Small-mass atomic defects enhance vibrational thermal transport at disordered interfaces with ultrahigh thermal boundary conductance

The role of interfacial nonidealities and disorder on thermal transport across interfaces is traditionally assumed to add resistance to heat transfer, decreasing the thermal boundary conductance (TBC).$^1$ However, recent computational works have suggested that interfacial defects can enhance this thermal boundary conductance through emergence of unique vibrations that are intrinsic to the material interface and defect atoms,$^{2-6}$ a finding that contradicts traditional theory and conventional understanding.

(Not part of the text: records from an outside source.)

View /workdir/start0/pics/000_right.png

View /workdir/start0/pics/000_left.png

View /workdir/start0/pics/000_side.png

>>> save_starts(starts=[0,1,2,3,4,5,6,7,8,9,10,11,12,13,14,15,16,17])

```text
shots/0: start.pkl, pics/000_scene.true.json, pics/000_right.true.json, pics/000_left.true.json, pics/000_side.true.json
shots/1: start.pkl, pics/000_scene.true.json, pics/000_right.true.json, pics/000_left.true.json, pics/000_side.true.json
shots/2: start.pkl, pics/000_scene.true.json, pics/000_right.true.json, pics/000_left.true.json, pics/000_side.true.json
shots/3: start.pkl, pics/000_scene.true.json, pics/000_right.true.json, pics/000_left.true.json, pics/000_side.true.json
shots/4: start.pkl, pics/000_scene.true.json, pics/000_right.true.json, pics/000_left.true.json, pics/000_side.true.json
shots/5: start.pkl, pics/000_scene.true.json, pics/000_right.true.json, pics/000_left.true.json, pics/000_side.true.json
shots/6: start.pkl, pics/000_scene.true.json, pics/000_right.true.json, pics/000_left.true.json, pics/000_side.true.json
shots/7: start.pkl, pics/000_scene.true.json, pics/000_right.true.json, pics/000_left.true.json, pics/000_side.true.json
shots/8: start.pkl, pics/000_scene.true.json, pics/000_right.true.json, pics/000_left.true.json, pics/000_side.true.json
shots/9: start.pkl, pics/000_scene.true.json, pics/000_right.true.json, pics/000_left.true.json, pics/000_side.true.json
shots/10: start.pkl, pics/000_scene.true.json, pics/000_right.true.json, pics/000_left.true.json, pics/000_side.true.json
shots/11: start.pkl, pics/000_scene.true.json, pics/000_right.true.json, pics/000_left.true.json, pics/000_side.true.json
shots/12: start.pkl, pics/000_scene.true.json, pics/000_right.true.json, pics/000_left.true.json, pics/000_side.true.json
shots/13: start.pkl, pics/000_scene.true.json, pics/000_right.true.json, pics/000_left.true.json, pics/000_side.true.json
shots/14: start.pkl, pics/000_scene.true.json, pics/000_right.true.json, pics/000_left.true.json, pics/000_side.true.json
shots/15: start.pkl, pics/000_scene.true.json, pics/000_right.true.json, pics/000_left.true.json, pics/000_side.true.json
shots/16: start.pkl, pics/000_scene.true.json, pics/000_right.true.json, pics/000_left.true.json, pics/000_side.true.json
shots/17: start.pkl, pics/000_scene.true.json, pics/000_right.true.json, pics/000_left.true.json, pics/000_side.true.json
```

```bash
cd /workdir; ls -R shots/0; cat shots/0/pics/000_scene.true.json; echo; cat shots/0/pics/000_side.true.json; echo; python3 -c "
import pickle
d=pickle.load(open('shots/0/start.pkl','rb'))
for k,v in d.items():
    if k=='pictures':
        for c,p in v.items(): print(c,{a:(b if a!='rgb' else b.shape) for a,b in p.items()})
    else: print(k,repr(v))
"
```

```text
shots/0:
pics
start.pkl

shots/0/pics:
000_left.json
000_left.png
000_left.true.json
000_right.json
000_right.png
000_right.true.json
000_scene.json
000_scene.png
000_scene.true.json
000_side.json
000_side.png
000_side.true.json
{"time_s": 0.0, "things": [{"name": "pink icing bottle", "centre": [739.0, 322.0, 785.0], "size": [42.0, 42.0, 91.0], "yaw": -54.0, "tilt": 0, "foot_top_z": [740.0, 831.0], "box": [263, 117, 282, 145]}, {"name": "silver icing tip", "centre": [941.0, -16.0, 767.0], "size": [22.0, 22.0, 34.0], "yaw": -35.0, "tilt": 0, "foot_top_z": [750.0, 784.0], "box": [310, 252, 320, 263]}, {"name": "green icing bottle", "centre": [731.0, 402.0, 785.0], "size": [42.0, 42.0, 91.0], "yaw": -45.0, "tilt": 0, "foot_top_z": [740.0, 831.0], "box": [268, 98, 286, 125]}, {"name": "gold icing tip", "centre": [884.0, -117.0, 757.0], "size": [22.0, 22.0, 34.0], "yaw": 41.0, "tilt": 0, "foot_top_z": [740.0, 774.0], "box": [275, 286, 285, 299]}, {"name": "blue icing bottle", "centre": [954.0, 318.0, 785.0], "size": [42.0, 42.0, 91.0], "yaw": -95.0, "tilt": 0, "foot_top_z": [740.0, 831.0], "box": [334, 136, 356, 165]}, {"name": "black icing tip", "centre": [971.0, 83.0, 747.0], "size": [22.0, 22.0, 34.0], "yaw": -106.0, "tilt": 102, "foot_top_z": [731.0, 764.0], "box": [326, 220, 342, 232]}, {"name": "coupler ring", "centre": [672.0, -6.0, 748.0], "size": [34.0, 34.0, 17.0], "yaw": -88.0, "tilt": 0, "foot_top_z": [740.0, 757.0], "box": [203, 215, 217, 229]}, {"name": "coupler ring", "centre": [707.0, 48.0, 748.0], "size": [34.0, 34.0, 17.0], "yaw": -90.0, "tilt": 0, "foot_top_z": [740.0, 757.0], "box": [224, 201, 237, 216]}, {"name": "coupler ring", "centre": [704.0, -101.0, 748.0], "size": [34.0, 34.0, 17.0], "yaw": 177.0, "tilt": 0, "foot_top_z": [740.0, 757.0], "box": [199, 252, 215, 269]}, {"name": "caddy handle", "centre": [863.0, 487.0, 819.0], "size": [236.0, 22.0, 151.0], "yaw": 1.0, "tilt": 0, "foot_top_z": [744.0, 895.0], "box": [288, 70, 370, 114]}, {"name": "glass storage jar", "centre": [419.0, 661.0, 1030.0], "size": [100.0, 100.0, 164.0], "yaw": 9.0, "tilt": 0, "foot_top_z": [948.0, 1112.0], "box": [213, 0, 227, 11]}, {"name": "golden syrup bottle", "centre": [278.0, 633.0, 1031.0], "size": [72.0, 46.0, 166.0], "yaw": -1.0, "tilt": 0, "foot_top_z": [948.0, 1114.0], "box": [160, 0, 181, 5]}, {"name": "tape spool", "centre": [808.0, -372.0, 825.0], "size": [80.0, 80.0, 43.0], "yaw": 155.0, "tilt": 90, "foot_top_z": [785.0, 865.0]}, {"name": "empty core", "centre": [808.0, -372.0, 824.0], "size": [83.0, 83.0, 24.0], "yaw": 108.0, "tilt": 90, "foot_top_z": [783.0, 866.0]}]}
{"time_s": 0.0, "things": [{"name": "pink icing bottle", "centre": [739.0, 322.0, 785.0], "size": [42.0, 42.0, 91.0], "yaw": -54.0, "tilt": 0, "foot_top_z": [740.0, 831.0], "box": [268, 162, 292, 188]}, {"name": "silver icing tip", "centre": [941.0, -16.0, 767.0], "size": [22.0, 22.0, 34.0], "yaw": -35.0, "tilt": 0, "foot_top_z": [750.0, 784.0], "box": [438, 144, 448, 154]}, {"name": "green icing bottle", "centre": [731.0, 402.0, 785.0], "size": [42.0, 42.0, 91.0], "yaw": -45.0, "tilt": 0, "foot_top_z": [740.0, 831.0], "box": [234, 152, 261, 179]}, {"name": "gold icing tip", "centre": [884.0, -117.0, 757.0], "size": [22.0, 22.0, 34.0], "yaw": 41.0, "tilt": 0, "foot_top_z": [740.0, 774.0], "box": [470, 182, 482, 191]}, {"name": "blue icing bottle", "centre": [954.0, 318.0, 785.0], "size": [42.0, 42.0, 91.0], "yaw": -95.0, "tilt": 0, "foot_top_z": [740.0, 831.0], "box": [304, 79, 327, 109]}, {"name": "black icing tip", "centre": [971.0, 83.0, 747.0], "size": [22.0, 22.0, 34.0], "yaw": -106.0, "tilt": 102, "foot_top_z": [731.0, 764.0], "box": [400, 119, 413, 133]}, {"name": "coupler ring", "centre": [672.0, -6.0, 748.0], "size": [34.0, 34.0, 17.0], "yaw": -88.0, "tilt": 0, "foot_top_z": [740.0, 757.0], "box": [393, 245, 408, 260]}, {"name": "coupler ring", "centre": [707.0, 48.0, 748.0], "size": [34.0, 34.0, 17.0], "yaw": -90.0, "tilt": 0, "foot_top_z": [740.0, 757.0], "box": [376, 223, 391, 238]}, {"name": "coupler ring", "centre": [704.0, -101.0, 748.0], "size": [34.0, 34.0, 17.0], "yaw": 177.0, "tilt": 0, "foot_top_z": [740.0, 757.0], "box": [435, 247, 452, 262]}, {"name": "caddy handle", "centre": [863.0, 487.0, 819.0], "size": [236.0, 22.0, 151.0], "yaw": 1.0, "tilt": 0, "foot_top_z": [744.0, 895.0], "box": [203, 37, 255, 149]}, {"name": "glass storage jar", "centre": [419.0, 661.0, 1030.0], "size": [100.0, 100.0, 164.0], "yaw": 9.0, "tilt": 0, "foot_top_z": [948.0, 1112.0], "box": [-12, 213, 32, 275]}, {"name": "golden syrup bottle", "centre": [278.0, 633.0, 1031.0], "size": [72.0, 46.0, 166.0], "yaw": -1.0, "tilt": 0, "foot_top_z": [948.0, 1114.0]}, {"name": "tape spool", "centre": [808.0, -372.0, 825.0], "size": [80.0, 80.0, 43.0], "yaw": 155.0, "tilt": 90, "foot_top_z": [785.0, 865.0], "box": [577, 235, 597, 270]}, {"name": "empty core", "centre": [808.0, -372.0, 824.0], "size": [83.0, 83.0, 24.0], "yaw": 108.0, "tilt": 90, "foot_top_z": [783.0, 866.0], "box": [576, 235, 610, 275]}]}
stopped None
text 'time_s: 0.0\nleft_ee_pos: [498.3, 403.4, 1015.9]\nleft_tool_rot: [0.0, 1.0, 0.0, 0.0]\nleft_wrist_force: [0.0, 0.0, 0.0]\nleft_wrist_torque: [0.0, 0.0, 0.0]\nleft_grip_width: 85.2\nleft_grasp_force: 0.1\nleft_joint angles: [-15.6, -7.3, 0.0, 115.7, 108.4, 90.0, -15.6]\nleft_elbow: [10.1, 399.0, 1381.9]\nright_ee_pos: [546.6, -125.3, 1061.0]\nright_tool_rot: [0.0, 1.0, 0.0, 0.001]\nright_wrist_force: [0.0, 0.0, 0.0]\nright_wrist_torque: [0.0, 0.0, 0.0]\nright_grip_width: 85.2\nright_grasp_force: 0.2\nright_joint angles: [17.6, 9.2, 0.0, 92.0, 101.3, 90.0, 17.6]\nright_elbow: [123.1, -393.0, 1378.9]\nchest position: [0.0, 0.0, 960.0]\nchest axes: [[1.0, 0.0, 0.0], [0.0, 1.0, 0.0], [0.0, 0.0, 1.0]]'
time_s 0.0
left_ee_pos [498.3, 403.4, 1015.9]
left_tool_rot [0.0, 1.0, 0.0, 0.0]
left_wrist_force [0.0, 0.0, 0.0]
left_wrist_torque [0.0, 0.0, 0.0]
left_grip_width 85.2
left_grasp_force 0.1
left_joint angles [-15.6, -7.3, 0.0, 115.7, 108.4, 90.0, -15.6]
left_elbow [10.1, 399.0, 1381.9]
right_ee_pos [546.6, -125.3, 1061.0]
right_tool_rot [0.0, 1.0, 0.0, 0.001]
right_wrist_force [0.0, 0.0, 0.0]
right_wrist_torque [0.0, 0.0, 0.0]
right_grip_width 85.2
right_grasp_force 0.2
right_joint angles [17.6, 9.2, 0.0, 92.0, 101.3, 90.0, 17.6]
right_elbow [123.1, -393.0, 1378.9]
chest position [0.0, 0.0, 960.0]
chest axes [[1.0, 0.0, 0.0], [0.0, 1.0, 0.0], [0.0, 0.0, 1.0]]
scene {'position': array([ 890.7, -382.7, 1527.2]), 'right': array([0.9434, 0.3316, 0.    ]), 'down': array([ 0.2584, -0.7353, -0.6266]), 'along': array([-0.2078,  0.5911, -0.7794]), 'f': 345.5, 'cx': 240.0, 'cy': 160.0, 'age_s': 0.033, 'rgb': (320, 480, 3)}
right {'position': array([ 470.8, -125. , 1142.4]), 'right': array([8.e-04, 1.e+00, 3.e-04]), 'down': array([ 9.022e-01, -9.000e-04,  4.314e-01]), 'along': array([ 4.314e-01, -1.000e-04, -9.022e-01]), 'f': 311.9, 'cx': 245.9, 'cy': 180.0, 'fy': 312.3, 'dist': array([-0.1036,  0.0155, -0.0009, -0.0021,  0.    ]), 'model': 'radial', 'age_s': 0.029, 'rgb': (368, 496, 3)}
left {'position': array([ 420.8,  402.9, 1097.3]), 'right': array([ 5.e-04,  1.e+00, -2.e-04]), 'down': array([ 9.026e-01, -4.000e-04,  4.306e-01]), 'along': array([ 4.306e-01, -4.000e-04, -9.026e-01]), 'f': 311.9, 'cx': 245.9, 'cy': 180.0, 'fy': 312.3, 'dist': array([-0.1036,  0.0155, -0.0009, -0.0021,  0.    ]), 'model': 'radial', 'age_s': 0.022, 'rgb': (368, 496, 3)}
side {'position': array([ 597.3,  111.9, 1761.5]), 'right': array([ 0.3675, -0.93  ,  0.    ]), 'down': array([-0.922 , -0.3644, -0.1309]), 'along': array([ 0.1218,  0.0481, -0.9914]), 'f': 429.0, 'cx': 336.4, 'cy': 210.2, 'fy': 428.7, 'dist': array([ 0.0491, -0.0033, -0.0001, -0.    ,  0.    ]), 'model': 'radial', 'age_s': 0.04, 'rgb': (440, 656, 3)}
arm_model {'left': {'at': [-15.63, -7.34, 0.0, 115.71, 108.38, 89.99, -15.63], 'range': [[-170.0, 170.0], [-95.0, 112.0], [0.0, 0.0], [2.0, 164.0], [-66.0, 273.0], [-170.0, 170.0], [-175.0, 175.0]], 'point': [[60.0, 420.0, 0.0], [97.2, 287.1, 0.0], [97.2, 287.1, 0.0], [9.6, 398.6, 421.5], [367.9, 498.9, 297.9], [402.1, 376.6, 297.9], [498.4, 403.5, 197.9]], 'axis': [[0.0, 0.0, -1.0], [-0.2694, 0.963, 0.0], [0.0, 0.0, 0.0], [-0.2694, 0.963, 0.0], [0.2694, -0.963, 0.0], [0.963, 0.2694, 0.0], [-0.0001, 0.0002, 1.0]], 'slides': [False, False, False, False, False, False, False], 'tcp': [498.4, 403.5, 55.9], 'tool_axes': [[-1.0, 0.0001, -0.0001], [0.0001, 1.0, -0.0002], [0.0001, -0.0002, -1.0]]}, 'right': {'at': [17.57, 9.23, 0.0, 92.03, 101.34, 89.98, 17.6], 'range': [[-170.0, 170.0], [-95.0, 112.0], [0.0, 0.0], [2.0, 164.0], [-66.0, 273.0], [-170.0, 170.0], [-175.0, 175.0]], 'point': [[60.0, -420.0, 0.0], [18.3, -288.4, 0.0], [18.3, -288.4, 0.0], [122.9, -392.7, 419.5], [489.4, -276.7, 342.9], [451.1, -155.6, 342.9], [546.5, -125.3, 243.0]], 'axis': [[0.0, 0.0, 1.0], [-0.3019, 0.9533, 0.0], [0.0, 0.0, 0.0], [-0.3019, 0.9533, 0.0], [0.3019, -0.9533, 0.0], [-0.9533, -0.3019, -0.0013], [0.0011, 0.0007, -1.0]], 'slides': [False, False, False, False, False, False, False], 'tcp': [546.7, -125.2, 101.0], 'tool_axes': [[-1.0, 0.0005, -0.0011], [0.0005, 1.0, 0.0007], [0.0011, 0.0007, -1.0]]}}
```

By manipulating the local heat flux of atomic vibrations that comprise these interfacial modes, in principle, the TBC can be increased. In this work, we provide evidence that interfacial defects can enhance the TBC across interfaces through the emergence of unique high frequency vibrational modes that arise from atomic mass defects at the interface with relatively small masses. We demonstrate ultrahigh TBC at amorphous SiOC:H/SiC:H interfaces, approaching 1 GW m$^{-2}$ K$^{-1}$, that is further increased through the introduction of nitrogen defects. The fact that disordered interfaces can exhibit such high conductances, which can be further increased with additional defects offers a unique direction in controlling interfacial thermal transport that becomes important in manipulating heat transfer across materials with high densities of interfaces.